LONDON - In his first Olympic Games, former Tennessee Vol standout Aries Merritt jumped out to an early lead in the 110-meter hurdles final and never looked back as the U.S. Track & Field team member captured the Olympic gold medal on Wednesday night in convincing fashion at Olympic Stadium in London.

Merritt, who won both his qualifying and semifinal heats, improved his personal-best mark to 12.92 and finished steps in front of U.S. teammate Jason Richardson (13.04). His mark of 12.92 is the fastest in the world in 2012 and the second fastest time in Olympic history.

"I am so excited, words can't explain how excited I am right now," said Merritt. "The gold medal means everything. The U.S. hasn't had a gold medal (in the 110m hurdles) since Allen Johnson in 1996. It's phenomenal. To be here in this atmosphere is really special."

With gold medal favorite and 2004 Olympic Champion Liu Xiang of China crashing into the first hurdle in the final qualifying heat, and Cuba's Dayron Robles - the world record holder - pulling out of the finals midway through the event, it was Merritt's race to win.
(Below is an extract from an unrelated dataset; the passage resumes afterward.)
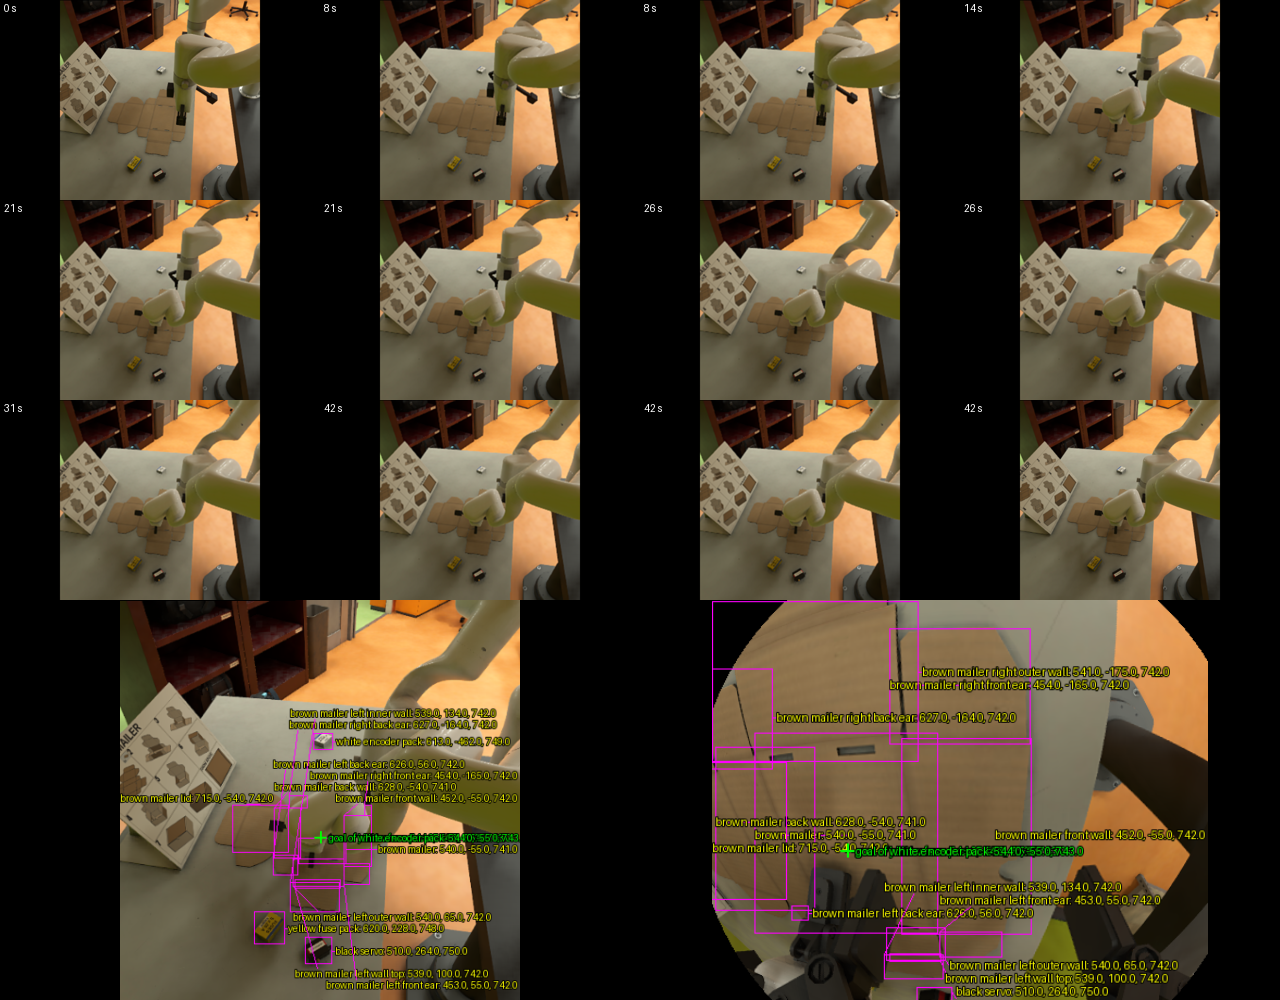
Jamaica's Hansle Parchment took bronze in the event with a mark of 13.12.

Merritt's win comes just three days after former UT track & field stars Dee Dee Trotter and Justin Gatlin claimed bronze medals in the women's 400m dash and the men's 100m dash, respectively.

The former NCAA Champion's gold medal is the sixth for the UT track & field program. In total, 22 Tennessee products - all representing the United States - have won 26 Olympic gold medals.

A seven-time All-American with the Vols, the 27-year-old Merritt is the first UT athlete to win a gold medal since former Lady Vol basketball players Tamika Catchings, Kara Lawson and Candace Parker won gold at the 2008 Olympic Games in Beijing.